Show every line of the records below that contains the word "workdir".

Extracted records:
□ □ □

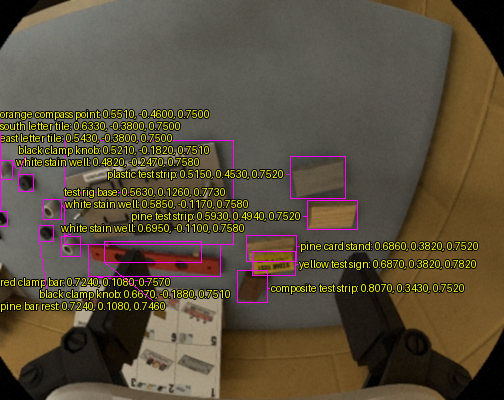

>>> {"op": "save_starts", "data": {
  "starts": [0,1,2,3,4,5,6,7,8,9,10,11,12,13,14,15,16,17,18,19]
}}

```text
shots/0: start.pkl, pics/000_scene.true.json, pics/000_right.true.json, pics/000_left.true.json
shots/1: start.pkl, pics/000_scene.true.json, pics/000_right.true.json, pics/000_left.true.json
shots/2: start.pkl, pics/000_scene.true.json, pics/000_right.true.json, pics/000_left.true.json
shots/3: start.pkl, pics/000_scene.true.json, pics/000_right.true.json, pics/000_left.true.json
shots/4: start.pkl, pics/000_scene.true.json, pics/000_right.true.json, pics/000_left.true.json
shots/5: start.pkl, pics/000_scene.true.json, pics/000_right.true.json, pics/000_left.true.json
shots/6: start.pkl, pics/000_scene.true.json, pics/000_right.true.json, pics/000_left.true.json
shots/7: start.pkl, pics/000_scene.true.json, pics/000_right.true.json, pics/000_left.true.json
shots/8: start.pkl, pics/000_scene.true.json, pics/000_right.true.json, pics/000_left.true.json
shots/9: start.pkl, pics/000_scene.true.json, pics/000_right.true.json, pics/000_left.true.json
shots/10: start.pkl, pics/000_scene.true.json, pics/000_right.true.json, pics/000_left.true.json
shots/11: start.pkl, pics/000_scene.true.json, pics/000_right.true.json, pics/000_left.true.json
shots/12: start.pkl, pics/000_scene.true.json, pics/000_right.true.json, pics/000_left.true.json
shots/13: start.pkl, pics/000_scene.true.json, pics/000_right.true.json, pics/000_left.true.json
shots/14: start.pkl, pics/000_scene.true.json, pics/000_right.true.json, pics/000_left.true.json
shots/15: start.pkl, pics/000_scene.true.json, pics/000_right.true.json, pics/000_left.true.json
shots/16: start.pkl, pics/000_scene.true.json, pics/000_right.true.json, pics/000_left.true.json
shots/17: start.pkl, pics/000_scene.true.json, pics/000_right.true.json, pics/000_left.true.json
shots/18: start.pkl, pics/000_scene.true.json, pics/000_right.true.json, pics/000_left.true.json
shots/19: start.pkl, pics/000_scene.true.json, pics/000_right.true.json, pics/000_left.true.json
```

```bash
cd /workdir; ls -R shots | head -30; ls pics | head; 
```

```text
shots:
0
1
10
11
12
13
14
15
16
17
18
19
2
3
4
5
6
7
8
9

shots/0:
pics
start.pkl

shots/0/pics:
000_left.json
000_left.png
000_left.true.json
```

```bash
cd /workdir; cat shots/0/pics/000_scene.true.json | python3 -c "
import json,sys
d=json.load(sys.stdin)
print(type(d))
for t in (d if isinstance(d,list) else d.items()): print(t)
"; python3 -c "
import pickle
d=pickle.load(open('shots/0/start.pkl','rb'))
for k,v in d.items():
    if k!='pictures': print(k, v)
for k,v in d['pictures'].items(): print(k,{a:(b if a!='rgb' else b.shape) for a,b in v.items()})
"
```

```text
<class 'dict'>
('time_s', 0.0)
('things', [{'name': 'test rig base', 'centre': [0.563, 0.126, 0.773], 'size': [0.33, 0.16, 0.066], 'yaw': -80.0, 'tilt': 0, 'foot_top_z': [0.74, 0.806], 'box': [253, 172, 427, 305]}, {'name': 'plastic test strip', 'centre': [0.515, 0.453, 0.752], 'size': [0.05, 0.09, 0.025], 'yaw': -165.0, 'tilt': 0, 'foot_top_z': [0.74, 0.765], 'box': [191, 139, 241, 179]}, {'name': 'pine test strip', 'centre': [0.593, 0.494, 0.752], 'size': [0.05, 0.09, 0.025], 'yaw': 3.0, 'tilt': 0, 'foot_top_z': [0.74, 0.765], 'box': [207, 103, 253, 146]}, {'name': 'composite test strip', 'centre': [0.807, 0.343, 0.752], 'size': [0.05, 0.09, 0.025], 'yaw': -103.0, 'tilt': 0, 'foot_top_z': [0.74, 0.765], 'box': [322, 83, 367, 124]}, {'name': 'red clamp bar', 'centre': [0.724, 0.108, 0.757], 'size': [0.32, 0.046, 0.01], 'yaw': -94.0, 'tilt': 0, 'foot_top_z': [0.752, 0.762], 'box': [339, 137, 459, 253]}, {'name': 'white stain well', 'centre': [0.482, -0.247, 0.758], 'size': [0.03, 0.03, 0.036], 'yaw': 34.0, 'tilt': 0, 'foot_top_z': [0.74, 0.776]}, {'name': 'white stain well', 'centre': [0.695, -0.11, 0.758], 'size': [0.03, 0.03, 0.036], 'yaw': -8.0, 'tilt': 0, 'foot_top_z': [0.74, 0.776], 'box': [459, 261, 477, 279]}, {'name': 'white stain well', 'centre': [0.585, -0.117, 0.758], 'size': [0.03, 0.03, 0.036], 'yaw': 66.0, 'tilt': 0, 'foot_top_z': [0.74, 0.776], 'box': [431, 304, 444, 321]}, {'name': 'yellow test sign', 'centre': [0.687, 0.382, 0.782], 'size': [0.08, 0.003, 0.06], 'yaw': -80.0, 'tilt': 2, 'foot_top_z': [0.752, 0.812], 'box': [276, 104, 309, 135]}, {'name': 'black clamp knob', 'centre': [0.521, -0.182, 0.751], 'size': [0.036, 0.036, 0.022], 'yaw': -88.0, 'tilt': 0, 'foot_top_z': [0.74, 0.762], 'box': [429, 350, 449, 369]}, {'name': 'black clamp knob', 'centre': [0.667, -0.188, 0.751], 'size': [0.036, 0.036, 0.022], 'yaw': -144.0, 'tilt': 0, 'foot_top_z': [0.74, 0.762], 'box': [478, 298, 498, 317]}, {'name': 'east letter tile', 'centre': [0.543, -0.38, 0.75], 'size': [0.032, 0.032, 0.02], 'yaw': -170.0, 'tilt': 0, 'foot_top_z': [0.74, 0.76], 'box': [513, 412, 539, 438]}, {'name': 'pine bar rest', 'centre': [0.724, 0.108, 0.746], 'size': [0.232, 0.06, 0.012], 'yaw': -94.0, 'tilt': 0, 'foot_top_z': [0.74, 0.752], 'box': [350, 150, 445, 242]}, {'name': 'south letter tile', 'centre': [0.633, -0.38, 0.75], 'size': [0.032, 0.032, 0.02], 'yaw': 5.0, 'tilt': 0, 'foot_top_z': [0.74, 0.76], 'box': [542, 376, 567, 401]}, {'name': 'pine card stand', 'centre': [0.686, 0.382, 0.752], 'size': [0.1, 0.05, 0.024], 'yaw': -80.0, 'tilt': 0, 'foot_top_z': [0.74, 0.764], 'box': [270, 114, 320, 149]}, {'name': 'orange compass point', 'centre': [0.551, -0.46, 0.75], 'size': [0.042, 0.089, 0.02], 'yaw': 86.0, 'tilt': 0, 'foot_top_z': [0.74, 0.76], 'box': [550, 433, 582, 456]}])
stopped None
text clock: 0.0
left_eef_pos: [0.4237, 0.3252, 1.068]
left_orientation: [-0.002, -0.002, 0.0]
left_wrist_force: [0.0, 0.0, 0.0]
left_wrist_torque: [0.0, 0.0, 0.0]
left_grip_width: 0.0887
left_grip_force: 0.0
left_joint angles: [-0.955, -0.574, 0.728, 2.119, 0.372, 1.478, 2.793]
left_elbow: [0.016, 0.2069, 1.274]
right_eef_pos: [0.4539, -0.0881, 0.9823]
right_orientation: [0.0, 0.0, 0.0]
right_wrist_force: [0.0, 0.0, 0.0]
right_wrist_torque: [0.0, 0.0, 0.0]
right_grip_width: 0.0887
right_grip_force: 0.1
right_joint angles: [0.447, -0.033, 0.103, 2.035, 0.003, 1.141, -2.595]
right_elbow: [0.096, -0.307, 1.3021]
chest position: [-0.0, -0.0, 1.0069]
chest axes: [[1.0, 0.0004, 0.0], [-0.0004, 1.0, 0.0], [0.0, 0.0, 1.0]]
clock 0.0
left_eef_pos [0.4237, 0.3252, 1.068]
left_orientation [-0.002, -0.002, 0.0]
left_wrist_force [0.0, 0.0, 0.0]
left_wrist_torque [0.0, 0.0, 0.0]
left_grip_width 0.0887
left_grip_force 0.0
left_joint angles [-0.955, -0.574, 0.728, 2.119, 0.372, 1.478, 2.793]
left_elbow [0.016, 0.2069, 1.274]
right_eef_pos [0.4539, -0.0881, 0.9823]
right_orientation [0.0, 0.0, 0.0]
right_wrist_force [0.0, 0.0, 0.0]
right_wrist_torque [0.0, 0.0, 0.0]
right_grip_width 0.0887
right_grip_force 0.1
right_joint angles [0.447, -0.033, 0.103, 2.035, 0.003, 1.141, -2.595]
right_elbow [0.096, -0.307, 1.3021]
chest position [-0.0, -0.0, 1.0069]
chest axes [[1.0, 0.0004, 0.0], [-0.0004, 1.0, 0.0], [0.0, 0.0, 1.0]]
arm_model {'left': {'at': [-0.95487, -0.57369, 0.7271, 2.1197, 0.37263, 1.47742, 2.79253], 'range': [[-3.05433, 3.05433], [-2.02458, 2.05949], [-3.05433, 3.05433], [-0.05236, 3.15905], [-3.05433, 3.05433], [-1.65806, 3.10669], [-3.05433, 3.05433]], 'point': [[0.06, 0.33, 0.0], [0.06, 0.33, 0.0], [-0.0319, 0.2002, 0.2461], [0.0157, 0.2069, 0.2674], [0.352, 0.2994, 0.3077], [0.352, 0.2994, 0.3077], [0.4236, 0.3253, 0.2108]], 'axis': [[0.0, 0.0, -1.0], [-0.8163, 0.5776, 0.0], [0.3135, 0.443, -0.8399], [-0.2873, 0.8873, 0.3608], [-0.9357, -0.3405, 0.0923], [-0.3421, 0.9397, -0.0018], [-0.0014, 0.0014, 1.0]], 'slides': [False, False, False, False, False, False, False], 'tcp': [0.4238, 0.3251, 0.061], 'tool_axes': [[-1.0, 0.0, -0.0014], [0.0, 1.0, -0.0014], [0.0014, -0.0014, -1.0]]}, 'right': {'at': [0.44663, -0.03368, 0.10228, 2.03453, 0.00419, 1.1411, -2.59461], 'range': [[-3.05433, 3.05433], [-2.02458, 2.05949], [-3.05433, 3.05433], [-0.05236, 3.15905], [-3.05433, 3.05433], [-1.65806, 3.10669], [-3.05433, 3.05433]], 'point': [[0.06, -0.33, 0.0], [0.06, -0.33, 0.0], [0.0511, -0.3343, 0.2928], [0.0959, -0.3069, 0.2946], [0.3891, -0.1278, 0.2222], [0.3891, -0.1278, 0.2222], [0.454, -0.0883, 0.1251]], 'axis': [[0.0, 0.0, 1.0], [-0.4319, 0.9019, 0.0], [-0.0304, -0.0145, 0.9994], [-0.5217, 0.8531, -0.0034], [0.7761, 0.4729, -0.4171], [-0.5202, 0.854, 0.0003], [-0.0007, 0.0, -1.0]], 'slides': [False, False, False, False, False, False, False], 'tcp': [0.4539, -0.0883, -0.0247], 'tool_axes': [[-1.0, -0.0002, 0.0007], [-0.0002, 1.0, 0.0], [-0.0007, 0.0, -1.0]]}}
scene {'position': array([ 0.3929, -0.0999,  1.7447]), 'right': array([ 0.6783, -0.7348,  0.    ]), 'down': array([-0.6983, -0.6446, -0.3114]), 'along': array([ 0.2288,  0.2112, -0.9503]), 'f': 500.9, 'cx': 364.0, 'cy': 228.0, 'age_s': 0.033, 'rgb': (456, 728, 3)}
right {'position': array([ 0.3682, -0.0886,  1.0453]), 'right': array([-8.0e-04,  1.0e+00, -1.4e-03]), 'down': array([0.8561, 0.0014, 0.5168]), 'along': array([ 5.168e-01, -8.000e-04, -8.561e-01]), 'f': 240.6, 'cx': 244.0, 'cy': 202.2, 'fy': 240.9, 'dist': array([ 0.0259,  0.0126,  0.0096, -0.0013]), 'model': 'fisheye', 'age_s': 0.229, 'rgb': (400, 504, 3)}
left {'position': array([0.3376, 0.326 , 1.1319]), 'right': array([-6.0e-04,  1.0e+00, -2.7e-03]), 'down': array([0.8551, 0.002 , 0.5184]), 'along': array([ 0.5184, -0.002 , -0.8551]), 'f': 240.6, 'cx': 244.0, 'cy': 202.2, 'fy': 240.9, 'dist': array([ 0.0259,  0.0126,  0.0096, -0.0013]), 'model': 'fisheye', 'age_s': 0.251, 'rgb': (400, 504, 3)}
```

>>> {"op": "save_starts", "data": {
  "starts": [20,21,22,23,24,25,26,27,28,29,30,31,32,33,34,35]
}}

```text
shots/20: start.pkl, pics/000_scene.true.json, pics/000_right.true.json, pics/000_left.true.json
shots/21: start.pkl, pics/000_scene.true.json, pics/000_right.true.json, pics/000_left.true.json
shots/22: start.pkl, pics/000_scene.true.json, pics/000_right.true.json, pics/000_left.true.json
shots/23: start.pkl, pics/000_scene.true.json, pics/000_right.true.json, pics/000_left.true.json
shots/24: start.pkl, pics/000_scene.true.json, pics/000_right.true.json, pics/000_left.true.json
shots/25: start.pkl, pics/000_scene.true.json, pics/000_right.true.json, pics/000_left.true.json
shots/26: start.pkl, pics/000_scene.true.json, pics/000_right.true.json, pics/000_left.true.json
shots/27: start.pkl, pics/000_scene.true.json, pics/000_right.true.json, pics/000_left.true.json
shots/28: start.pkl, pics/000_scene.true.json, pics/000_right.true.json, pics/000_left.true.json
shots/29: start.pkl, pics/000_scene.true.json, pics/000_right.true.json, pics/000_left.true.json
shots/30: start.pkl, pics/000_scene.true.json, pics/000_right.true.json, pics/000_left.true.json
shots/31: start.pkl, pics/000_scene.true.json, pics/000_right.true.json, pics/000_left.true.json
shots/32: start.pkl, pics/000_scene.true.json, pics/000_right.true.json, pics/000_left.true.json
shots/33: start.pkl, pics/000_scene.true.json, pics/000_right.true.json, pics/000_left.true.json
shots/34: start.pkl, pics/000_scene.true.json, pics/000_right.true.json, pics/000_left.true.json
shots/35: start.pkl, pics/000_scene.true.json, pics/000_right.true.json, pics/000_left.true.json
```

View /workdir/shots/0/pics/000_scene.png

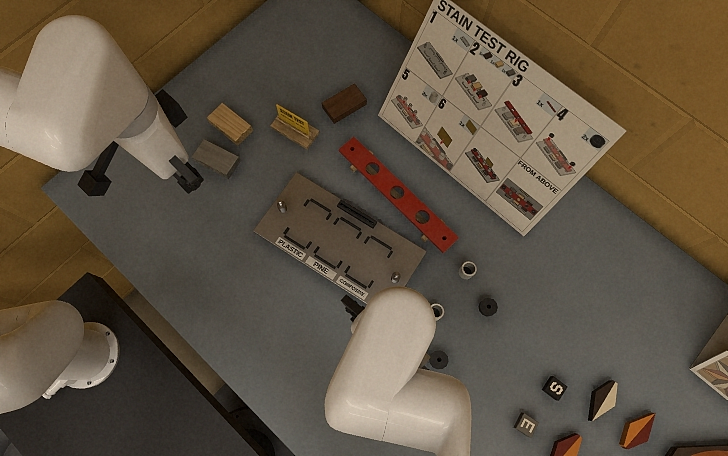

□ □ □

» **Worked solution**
cd /workdir; ls -R shots | head -30; ls pics | head; 
cd /workdir; cat shots/0/pics/000_scene.true.json | python3 -c "
View /workdir/shots/0/pics/000_scene.png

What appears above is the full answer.